Wednesday, March 11, 2015

e-flux conversations


The essential art and curatorial news digest e-flux presents a new platform: e-flux conversations.

They describe conversations - Think the perfect blend of blog and message board, to host the most urgent artistic conversations of the day. Using a hybrid editorial model, this open forum allows for participation from any user as well as specialized discussion moderated by a rotating cast of invited contributors. We want to be the place where a Beijing art student can chat with Charles Esche.Is your social media feed drunk on likes? Did Big Brother kick you off Facebook for posting medieval torture paintings? Do 140 characters leave you unfulfilled? Us, too. That's why we built e-flux conversations—a new platform dedicated to in-depth discussions of urgent artistic and social ideas.

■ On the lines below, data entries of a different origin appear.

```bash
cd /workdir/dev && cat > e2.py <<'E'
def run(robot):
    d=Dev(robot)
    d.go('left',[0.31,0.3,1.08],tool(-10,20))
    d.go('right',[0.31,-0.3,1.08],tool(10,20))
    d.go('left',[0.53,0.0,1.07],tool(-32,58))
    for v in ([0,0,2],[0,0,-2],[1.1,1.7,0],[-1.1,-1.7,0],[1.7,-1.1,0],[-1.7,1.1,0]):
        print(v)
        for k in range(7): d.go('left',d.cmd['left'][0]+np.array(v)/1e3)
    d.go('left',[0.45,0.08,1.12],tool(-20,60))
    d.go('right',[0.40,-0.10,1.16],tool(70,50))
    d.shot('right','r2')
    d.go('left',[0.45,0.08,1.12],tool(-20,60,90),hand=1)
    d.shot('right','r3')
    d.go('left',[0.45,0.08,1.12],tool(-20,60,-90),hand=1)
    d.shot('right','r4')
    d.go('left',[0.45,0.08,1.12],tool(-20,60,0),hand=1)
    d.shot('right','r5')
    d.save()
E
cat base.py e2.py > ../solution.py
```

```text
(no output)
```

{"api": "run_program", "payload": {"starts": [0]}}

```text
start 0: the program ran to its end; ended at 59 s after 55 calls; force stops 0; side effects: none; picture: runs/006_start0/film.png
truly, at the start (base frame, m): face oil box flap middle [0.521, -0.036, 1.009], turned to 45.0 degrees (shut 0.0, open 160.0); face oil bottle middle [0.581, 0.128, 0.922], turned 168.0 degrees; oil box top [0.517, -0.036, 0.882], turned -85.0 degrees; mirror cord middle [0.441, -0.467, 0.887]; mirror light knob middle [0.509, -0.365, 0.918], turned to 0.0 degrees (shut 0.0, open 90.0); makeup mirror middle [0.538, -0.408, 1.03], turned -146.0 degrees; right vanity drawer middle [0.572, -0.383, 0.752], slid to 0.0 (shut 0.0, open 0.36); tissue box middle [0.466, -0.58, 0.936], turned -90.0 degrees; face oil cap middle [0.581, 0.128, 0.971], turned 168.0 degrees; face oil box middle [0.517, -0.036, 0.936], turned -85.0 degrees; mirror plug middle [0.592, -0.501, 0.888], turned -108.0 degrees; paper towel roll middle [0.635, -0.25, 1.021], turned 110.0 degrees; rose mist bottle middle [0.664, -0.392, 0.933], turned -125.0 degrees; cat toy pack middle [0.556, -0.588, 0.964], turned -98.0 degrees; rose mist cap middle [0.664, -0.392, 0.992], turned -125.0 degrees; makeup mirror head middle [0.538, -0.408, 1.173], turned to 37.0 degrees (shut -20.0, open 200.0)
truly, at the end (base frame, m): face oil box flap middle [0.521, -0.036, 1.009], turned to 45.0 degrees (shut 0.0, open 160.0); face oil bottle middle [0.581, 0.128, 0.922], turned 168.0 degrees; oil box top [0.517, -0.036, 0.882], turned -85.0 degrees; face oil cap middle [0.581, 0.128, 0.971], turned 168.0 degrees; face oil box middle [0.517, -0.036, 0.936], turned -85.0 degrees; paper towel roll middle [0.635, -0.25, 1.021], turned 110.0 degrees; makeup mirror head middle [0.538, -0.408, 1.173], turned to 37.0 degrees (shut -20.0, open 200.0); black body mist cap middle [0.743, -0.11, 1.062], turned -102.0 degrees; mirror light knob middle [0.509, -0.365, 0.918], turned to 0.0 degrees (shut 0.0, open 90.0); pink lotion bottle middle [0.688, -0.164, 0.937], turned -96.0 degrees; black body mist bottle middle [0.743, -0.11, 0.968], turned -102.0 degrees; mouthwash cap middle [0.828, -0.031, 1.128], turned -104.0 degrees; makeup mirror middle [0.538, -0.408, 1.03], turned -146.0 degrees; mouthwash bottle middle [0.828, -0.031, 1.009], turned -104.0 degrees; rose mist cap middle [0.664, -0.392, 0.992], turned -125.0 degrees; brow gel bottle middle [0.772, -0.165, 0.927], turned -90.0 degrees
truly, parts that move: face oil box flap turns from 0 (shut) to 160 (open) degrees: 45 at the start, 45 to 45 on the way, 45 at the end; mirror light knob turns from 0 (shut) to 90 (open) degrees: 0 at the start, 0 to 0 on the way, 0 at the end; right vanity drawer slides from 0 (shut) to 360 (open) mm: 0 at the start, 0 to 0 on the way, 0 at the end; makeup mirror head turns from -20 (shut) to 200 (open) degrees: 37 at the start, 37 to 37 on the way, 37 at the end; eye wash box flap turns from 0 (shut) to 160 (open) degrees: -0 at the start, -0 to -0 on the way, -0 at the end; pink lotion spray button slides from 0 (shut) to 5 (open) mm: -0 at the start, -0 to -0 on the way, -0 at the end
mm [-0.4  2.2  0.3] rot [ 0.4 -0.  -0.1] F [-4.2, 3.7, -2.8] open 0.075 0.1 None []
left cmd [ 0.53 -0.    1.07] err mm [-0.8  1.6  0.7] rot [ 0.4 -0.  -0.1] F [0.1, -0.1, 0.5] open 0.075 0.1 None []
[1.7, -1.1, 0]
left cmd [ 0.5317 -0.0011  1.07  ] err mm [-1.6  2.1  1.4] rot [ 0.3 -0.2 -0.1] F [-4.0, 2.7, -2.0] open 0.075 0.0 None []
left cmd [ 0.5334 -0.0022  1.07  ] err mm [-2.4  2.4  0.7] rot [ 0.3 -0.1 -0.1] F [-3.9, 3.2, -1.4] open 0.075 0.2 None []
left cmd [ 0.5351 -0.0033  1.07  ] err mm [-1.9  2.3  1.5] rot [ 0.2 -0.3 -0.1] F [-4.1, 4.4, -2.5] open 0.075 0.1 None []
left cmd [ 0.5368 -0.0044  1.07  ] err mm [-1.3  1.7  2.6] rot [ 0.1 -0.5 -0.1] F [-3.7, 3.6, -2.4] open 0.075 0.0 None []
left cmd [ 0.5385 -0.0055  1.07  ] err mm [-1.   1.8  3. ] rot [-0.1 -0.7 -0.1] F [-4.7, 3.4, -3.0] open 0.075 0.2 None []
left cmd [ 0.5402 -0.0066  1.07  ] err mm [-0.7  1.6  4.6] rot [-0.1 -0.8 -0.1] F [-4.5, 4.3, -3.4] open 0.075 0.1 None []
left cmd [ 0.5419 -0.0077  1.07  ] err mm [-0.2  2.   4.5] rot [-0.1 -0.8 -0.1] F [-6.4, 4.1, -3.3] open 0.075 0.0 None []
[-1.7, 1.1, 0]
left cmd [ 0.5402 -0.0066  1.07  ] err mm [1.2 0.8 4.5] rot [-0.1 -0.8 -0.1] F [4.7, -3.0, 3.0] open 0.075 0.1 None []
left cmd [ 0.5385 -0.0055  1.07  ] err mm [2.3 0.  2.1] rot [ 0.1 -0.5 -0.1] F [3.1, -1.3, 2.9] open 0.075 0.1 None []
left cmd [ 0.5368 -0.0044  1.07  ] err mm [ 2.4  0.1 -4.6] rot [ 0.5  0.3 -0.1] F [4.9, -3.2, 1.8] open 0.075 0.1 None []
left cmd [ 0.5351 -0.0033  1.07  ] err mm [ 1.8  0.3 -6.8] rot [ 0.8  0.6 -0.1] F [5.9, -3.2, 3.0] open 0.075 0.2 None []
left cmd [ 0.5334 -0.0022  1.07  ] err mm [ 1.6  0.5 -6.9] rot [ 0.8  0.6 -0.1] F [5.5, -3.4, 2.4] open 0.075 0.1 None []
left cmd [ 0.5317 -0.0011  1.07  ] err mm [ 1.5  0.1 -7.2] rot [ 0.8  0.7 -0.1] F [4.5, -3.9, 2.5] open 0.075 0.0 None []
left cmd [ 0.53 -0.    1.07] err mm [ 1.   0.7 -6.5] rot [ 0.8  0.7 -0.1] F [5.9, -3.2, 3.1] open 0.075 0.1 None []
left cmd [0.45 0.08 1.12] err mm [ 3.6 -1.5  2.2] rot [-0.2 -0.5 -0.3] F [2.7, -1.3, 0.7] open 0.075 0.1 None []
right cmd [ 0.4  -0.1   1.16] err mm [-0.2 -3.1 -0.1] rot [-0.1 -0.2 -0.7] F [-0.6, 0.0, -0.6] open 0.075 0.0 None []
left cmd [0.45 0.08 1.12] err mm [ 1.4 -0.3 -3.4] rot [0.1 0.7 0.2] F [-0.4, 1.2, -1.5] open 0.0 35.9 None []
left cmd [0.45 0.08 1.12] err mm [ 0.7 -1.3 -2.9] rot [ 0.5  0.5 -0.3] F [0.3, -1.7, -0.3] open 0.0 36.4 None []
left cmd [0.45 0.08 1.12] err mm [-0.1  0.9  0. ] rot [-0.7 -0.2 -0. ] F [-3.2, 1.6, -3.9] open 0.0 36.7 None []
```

Scrolling through the current offerings on conversations, there is material as diverse as - Capitalism is draining the earth, and occupy isn't going to fix it / On claims of Radicality in Contemporary Art / MoMA's "Björk problem" is a MoMA leadership problem and more...

I was struck by a particular piece, contributed by karenarchey - Why are we ascribing competitive models to art and exhibitions? 
The writer comments: Now that it's early January and the holiday season has dwindled into a plain old winter vortex, I'm back at my desk, hungover from the gigantic amount of "best of" and "predictions for 2015" listicles that have been written in the last few weeks. Did anyone actually read any of these? While writing year-in-review texts has been a perennial form for critics for decades, it seems in recent years--with the rise of online art news platforms--that hastily written "top 10" articles have started to dominate art writing. I can understand why a journalist would be drawn to using this form. Listicles and best-of lists are easy to understand and fast to read and garner a lot of page views (which in turn generates ad revenue). But, being an art writer myself, I know that these articles are oftentimes written to give shout-outs to colleagues and friends, and rarely represent exhaustive research, despite they're oftentimes confused as such.

How do these competitive models effect the way we think about art? I think that it's human to get caught up thinking about who is the "best" at something (the best young female ceramic artist from New Zealand or the best new cave painter etc.), but I also would hope it's our task as cultural producers to think outside of normal systems of valuation and judgment that these competitive lists perpetuate.

Of course my immediate thought was of the increasingly endless lists of best photobooks that appear before Christmas every year. Their importance or lack of and why so many average books get attention they don't deserve.